Problematischer ist da schon die Dramaturgie. Dass Mackenzie hier stärker als bei „Braveheart“ historische Korrektheit in den Fokus stellt und die Abläufe der Ereignisse möglichst so zeigt, wie sie wohl tatsächlich stattgefunden haben, wird zumindest Historiker freuen. Den Sog, den Gibson in seinem Film auch dadurch erreichte, dass er die Geschichte bewusst änderte, um noch mehr Spannung und Tragik aus ihr herauszukitzeln, entwickelt „Outlaw King“ aber nur selten. Tatsächlich wirken auch die Actionsequenzen trotz starker Bilder nicht ganz so packend wie in „Braveheart“, weil die Angst um die liebgewonnenen Figuren eben nie ganz so groß ist. Allerdings nimmt sich Mackenzie mit knapp zwei Stunden (er hat den Film nach seiner Festivalpremiere noch einmal um 20 Minuten gekürzt, um ihn stringenter zu machen) auch lange nicht so viel Zeit wie Gibson, der für sein Helden-Epos eine ganze Stunde mehr brauchte. Und Zuschauer, denen „Braveheart“ schlicht zu pathetisch war, können sich mit dem spröderen und ruhiger erzählten „Outlaw King“ womöglich sogar viel eher anfreunden.

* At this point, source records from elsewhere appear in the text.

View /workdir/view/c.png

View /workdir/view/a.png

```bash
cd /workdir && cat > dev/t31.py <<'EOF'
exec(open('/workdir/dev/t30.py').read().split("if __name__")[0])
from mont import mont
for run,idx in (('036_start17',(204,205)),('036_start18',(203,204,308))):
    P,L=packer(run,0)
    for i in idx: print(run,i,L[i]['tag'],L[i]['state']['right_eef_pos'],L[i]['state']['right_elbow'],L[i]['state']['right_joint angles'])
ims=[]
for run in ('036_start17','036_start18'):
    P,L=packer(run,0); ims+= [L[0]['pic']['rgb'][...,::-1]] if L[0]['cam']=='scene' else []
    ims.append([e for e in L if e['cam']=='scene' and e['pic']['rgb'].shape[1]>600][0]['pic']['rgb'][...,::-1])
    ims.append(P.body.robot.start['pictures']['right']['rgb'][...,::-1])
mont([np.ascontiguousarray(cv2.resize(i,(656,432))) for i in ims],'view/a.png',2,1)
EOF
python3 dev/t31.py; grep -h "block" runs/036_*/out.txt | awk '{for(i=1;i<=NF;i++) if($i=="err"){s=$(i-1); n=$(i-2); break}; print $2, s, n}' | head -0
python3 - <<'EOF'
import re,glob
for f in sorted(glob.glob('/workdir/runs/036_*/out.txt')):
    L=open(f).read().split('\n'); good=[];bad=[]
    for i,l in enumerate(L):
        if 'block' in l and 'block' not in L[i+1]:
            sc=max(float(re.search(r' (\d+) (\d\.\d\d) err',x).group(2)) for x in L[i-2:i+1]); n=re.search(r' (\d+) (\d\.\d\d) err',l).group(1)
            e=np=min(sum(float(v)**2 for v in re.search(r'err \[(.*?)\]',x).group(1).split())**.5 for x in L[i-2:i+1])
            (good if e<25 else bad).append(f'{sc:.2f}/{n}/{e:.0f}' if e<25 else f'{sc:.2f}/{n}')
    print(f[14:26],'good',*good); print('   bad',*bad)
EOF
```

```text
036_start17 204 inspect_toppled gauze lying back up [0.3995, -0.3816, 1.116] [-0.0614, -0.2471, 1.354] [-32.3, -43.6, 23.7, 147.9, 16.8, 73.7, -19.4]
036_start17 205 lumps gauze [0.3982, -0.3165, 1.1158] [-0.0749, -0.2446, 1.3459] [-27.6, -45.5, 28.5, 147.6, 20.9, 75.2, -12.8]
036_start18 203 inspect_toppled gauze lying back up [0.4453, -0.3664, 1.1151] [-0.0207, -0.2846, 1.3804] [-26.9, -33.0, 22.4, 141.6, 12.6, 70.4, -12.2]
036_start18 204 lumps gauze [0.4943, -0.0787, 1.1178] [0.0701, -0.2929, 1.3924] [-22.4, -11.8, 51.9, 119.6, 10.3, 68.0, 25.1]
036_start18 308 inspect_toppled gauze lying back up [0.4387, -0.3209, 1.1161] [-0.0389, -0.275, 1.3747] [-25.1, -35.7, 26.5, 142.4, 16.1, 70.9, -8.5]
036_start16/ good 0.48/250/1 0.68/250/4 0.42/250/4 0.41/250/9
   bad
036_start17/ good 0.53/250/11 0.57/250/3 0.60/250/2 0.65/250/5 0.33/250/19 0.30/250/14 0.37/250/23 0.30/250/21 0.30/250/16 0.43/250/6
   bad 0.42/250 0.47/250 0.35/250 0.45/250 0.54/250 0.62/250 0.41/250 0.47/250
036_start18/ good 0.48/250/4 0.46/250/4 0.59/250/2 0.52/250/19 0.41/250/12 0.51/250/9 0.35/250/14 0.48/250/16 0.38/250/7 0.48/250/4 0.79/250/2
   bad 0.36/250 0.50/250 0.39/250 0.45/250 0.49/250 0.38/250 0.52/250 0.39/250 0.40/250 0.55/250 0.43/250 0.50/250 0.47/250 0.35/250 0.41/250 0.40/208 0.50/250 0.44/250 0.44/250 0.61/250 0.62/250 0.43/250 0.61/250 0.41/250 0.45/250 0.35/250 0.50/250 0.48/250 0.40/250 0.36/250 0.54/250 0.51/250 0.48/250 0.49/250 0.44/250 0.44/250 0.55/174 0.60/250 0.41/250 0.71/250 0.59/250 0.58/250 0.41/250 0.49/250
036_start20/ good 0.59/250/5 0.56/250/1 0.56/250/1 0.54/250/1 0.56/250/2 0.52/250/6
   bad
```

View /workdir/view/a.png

Besonders deutlich wird dieser unterschiedliche Ansatz von „Outlaw King“ und „Braveheart“ bei den Reden der Helden an ihre Männer vor der alles entscheidenden Schlacht. Während Wallace in seiner vor Pathos nur so triefenden Ansprache den Kampf um die Freiheit heraufbeschwört, ist Robert der Grund, warum seine Soldaten für ihn kämpfen, so ziemlich egal – solange sie es nur erfolgreich tun.
Fazit: Auch wenn er gegen Mel Gibsons „Braveheart“ im direkten Vergleich den Kürzeren zieht, gelingt David Mackenzie mit „Outlaw King“ ein gelungenes, optisch sogar sehr gelungenes Epos über den Freiheitskampf der Schotten im frühen 14. Jahrhundert, der zugunsten der historischen Genauigkeit lieber auf die ein oder andere potentielle Spannungsspitze verzichtet.